Crook's Corner of Chapel Hill will be honored this May with an America's Classics award from the James Beard Foundation. The award is given to "restaurants with timeless appeal, beloved for quality food that reflects the character of their community," according a press release. They will receive the award at the James Beard gala on May 9 in New York City. Here's what else they had to say about Crook's Corner:
Hubcaps decorate the flanks of the corner building on the fringe of this college town. A pink fiberglass pig stands atop the roof. The dining room does double duty as an art gallery. From the bar, you may order a cracker plate, piled with house-made pimento cheese, and a block of cream cheese smeared with pepper jelly.

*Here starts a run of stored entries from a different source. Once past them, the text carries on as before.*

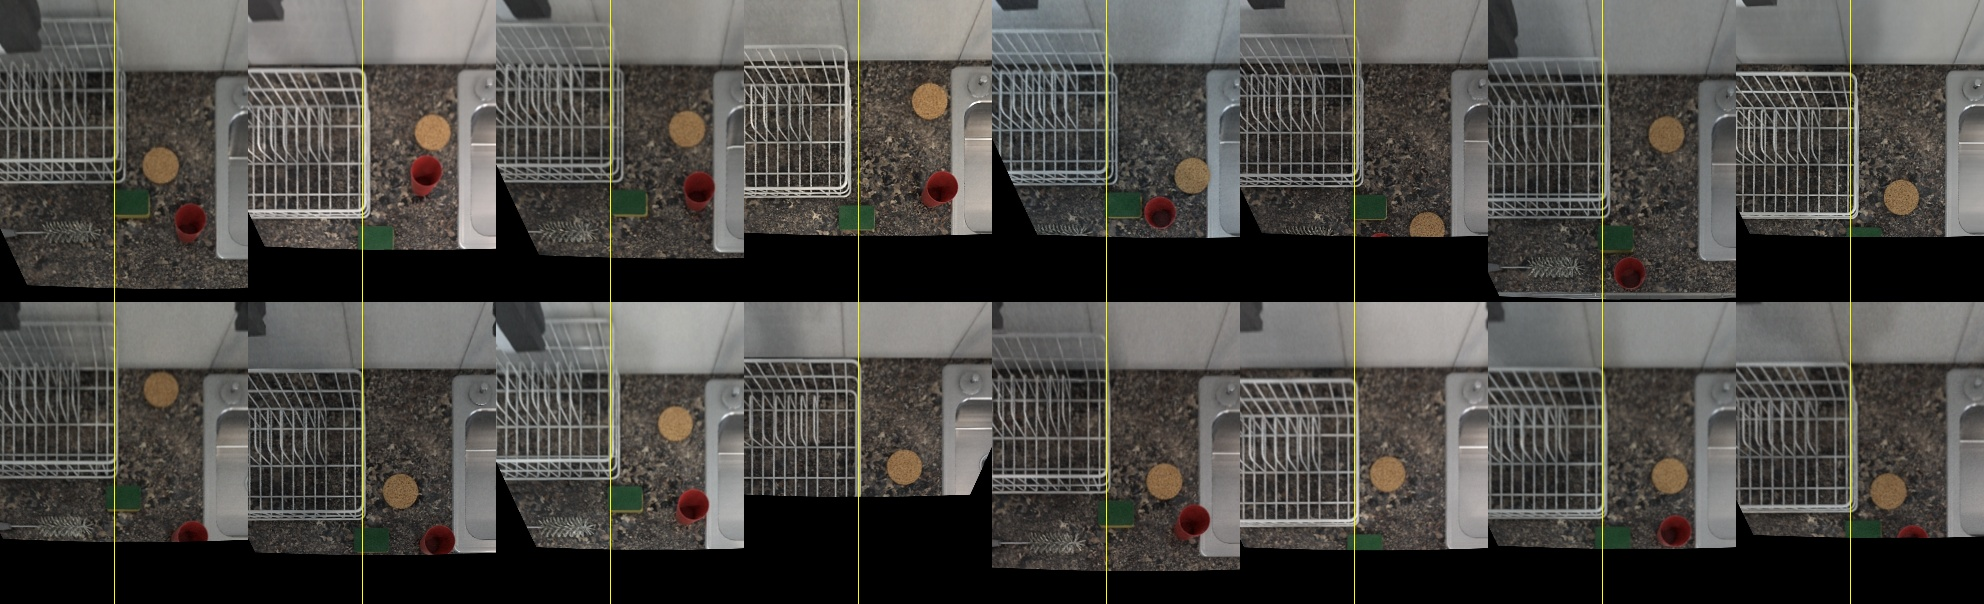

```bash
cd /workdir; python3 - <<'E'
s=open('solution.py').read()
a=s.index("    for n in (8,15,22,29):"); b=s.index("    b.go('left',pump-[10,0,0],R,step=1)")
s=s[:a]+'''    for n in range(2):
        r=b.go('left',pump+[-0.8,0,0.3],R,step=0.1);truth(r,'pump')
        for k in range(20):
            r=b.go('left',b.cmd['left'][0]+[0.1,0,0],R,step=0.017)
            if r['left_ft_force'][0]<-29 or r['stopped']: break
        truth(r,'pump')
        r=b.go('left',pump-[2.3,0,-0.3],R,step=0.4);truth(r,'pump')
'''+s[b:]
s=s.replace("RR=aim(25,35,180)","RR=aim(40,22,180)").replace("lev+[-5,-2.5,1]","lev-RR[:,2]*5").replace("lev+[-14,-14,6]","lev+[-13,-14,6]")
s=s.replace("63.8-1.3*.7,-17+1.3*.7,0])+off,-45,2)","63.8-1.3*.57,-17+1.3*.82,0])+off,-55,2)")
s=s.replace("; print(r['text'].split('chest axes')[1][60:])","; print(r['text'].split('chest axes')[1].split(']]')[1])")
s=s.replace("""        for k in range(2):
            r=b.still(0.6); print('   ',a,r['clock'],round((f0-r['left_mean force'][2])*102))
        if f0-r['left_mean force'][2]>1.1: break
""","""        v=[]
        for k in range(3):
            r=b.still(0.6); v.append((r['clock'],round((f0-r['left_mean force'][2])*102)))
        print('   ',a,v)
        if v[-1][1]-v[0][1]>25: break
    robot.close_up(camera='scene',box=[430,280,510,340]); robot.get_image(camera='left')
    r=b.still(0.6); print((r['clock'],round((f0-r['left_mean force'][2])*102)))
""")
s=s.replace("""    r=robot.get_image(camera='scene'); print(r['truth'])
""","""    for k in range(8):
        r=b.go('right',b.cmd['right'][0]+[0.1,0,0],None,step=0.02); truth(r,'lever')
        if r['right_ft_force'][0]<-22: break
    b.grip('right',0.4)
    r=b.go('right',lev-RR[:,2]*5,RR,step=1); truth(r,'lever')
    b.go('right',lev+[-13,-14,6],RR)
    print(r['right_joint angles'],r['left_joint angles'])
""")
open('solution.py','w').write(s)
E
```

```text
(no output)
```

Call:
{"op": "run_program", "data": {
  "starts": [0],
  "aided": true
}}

Since 1982, when restaurateur Gene Hamer and chef Bill Neal opened the doors, Crook's Corner has carried the torch of regional foodways, employing and inspiring a generation of young culinary talent-- including two James Beard Award-winning chefs.
Bill Neal was one of the first American chefs to explore the cultural import of the regional food he worked to revive. He brought academic rigor and provincial pride to the professional restaurant kitchens of the region.
Since Neal's untimely death in 1991, Gene Hamer has served as the restaurant's steward, while Bill Smith has overseen the kitchen, cooking iconic Crook's dishes like shrimp and grits, hoppin' John, jalapeno hushpuppies, and persimmon pudding. In more recent years, Smith has added his own flourishes, including house-corned ham and honeysuckle sorbet.
- Christiane Lauterbach (Atlanta Magazine)
Congratulations Gene Hamer, chef Bill Smith and the entire Crook's crew.
The James Beard Foundation gives out the equivalent of the "Oscars" of the food world to chefs, restaurants, food writers and cookbook authors. James Beard was a cooking instructor and cookbook author who championed regional American cuisine.